Hi,
In markup languages like HTML and LaTeX (for which LO has export filters), ‘emphasis’ and ‘strong emphasis’ don’t necessarily mean ‘italic’ and ‘bold’. You may prefer not to use them to call explicitly the italic or bold variants of the current font (or automatic substitutions).
Unfortunately, in LO they are the only built-in styles that give italic and bold font variants. If you want to be sure to get italic and bold, as well as other variants (small caps etc), you have to create your own new styles. User styles can make your work less easy to follow by other participants, and they might not be picked up by export filters, which are increasingly being used.
Quite rightly, LO is making an effort to get us to use styles (character styles here) instead of direct formatting. This is just good practice; there may even be a good case for having an option to hide the direct formatting functions (recalling the practice of removing the GOTO command from ancient versions of BASIC).
‘Emphasis’ and ‘strong emphasis’ are confusing for people who may not be too computer-literate but who need to make documents that are ready and reliable for export, for example, to different publication formats. A complete set of built-in font-variant styles would help beginners, and also provide a consistent framework for the design and use of export filters.
20 March 2015
In response to oweng, ‘emphasis’ and ‘strong emphasis’ were given non-committal names because people writing web pages and so on in X/Html were expected to want to re-define them as anything they like (nowadays usually in the CSS). LO and odf naturally continued with this convention, and users can redefine them by modifying the styles. But if you do that you then have to make user styles to get italic and bold, or use direct formatting; both of these options should be discouraged if possible. The present arrangement is possibly OK for (as the name implies) office software, but now people are taking their stuff to professional printers; for example you can have one copy of your book beautifully printed for a few euros. LO isn’t meant to be good enough for that but it’s a great engine for writing and exporting, for which direct formatting and user style kludges are a serious hindrance.
In typographical circles, ‘emphasis’ is a switch (I don’t have enough points to upload a LaTeX screenshot): if you use it in Roman text you get italic, and if you use it in italic/emphasised text you get Roman. Italic, bold, small caps etc are separate styles or markups that refer directly to font variants if they exist. I argue that they are common enough to be defined explicitly as built-in styles.
22 March 2015 Today’s comment by oweng on ‘default’ versus ‘text body’ styles highlights a difference between, to take the two extremes, hand-coding a web page and typing a document into a word processor. I’m trying to look further than my original question, and ask whether the web-like style management and application facilities of Writer are appropriate for an end user who would be happier with a more friendly (stylish?) front end. Many of us still use direct formatting and also get confused with the interaction between styles and the menu when, for example, trying to change defaults for lists (replacing bullet symbols and so on).

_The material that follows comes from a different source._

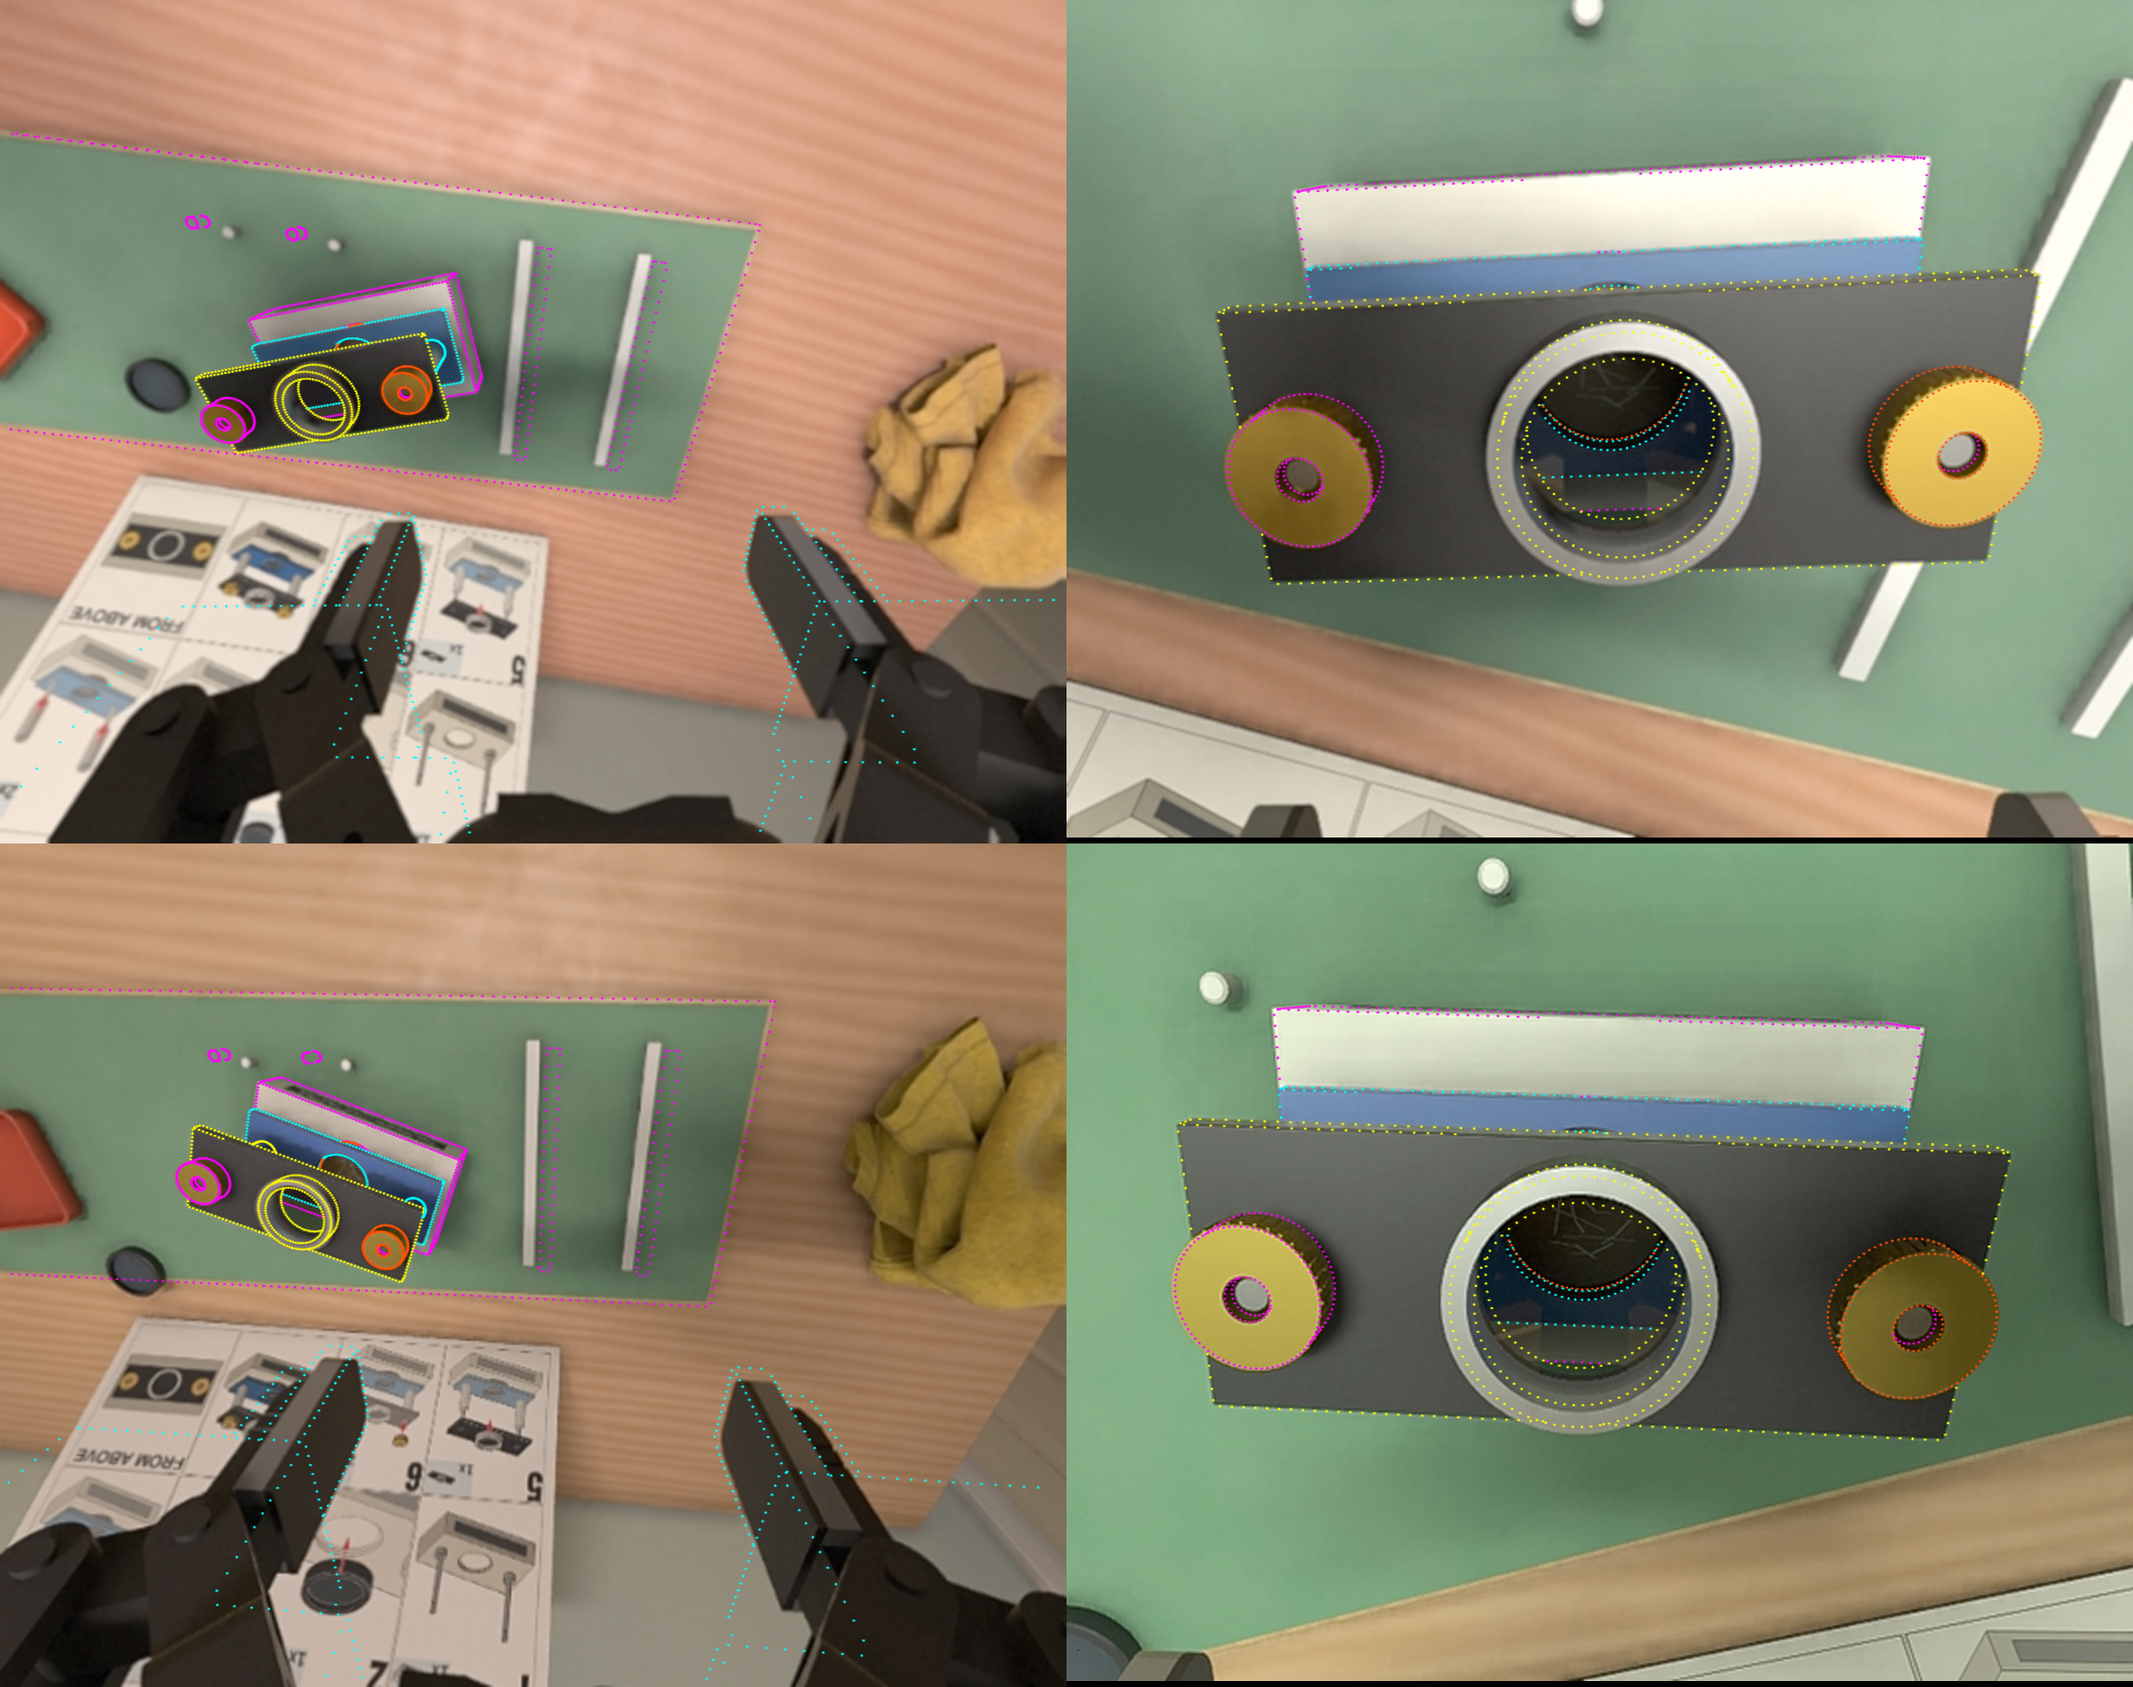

In large enterprises the IT department sets up a collection of templates; if those people are nice they will provide a set of controls to call up the styles. This would not work for the rest of us because everyone has different needs. Very few LO templates are available to download, presumably because of this but also, perhaps, because possible contributors don’t want to display their ignorance…
For what it’s worth, I propose that the tabbed window presentation of the style structure might better be displayed as some kind of organisation chart that maps the underlying code directly. That way, the end user could see directly the point where (for example) a font is first defined, and where it is subsequently varied. Ideally, the chart would self-adapt so all available variants of a font would be automatically available downstream of its declaration.
Writer 4.4.1.2 and earlier, Windows 7 & 8.1 and sometimes Ubuntu or Lubuntu (for which my printer is too old).
Export to pdf and TexLive (LaTeX, editor TexStudio), copy-paste to Scribus, playing with export to ePub.